15 MULTIPLE CHOICE AND TRUE FALSE QUESTIONS. ONLY NEED ANSWERS NO WORK
1. Under absorption costing, the more units added to ending Finished Goods Inventory, the less fixed manufacturing overhead is '"hidden" in ending Finished Goods Inventory at the end of the accounting period.
2.Absorption costing is more appropriate than variable costing for making plant production capacity decisions.
3.By separating costs by behavior, fixed and variable, a service company can calculate the contribution margin ratio by dividing the contribution margin by revenues.
4.Variable costing is more appropriate than absorption costing when the decision ________.
involves reducing fixed costs that are controllable by the upper management |
does not involve analysis of contribution margin |
relates to production planning within the capacity limits in the short run |
does not involve analysis of profitability based on sales mix |
5.Which of the following statements is true of absorption and variable costing methods?
Absorption costing considers fixed manufacturing overhead to be period costs. |
Both costing methods consider selling and administrative costs to be period costs. |
Both costing methods consider fixed manufacturing overhead to be product costs. |
Variable costing considers variable selling and administrative costs to be product costs. |
6.Which of the following is considered a period cost under variable costing but not under absorption costing?
variable selling and administrative costs |
variable manufacturing costs |
fixed manufacturing overhead |
fixed selling and administrative costs |
7.Which is the following is the most appropriate reason that sales mix decisions should be made using variable costing?
To increase profits, businesses should emphasize the products with the highest contribution margin. |
All costs, including fixed costs, are controllable by upper management in the long run. |
Fixed costs do not affect the operating income in the long run. |
Sales mix decisions primarily focus on fixed costs. |
8.Unit product cost calculations using absorption costing do not include ________.
variable manufacturing overhead |
variable selling and administrative costs |
fixed manufacturing overhead |
9.When all of the units produced are sold, the operating income is the same under both the absorption and variable costing methods.
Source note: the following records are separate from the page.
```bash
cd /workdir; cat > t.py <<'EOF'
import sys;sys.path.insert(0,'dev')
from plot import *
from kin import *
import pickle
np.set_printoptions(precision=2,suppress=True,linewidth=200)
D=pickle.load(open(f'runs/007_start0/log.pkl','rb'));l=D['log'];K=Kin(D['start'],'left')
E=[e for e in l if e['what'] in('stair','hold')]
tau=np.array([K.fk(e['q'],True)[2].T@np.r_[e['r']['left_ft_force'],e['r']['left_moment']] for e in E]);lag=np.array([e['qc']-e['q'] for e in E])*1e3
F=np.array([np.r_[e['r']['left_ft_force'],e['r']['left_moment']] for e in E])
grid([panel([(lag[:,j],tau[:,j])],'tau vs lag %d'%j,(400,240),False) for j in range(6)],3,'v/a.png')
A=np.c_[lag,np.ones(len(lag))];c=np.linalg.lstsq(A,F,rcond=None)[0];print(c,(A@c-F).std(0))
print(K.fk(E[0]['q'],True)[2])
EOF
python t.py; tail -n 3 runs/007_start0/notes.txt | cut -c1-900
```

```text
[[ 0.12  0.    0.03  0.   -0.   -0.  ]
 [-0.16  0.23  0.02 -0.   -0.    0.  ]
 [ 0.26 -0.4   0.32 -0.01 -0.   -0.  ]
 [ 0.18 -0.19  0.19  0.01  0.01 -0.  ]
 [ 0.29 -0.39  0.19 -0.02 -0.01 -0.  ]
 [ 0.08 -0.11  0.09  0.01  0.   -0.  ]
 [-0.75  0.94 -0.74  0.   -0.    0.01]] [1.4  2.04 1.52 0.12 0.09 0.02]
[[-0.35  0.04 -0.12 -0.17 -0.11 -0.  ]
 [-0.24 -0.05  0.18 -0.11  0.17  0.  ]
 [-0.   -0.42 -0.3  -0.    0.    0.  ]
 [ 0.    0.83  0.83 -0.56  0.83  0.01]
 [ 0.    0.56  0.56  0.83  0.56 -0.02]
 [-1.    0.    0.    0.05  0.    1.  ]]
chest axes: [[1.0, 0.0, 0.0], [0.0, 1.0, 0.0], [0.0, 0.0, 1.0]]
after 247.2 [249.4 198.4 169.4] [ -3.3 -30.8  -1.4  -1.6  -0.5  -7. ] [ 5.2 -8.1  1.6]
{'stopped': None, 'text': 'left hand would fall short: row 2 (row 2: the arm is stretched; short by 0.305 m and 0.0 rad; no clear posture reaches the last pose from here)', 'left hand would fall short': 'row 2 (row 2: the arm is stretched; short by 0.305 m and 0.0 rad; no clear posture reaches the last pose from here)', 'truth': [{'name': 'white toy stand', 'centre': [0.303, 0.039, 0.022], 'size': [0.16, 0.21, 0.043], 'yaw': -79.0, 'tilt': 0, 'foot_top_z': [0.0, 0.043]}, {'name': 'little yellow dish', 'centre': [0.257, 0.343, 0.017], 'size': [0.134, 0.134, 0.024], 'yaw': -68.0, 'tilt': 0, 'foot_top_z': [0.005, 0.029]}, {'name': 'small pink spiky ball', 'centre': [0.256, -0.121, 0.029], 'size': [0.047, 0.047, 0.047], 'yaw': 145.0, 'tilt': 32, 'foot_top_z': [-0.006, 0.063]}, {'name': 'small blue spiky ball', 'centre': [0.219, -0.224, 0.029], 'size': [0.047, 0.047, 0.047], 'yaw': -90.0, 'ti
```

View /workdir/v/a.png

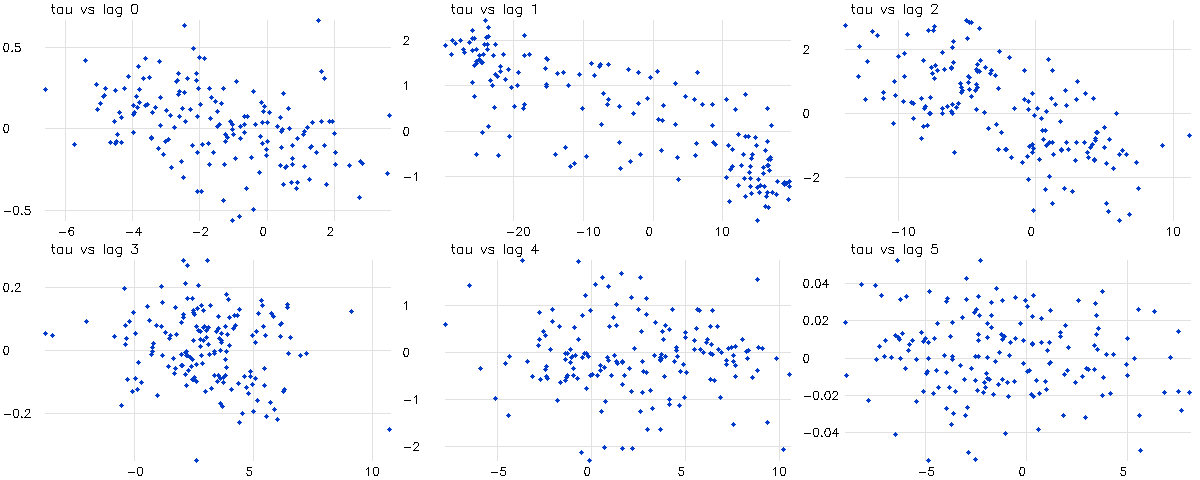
Assume no beginning and ending inventories. Which of the following gives the correct reason for the above statement?
A portion of the fixed manufacturing overhead is still in the Finished Goods Inventory account. |
All selling and administrative expenses have been recorded as period costs. |
Fixed manufacturing costs have not been considered when calculating the operating incomes. |
All costs incurred have been recorded as expenses. |
10. Missan, Inc. reports the following information:
Units produced | 640 | units |
Units sold | 440 | units |
Sales price | $200 | per unit |
Direct materials | $29 | per unit |
Direct labor | $12 | per unit |
Variable manufacturing overhead | $18 | per unit |
Fixed manufacturing overhead | $18,500 | per year |
Variable selling and administrative costs | $4 | per unit |
Fixed selling and administrative costs | $13,500 | per year |
There are no beginning inventories. What is the ending balance in Finished Goods Inventory using absorption costing? (Round any intermediate calculations to the nearest cent, and your final answer to the nearest dollar.)
11.Crystal Pools, Inc. has provided the following information for the year.
Units produced | 14,000 | units |
Sales price | $400 | per unit |
Direct materials | $45 | per unit |
Direct labor | $20 | per unit |
Variable manufacturing overhead | $65 | per unit |
Fixed manufacturing overhead | $500,000 | per year |
Variable selling and administration costs | $85 | per unit |
Fixed selling and administration costs | $270,000 | per year |
What is the unit product cost using absorption costing? (Round any intermediate calculations and your final answer to the nearest dollar.)
12.Carbon, Inc. reports the following information for April:
Alpha | Beta |
Units sold | 2,000units | 800units |
Sales price per unit | $350 | $600 |
Variable manufacturing cost per unit | 150 | 500 |
Sales commission per unit: |
Alpha:8% of sales price | 28 |
Beta:8% of sales price | 48 |
What is the contribution margin of Alpha?
13.Dentofax, Inc. reports the following information for August:
Sales Revenue | $800,000 |
Variable Cost of Goods Sold | 110,000 |
Fixed Cost of Goods Sold | 65,000 |
Variable Selling and Administrative Costs | 130,000 |
Fixed Selling and Administrative Costs | 65,000 |
Calculate the operating income for August using absorption costing.
14.E-trax, Inc. has provided the following financial information for the year:
Finished Goods Inventory: |
Beginning balance, in units | 610 |
Units produced | 2,800 |
Units sold | 2,900 |
Ending balance, in units | 510 |
Production costs: |
Variable manufacturing costs per unit | $50 |
Total fixed manufacturing costs | $42,000 |
What is the unit product cost for the year using absorption costing?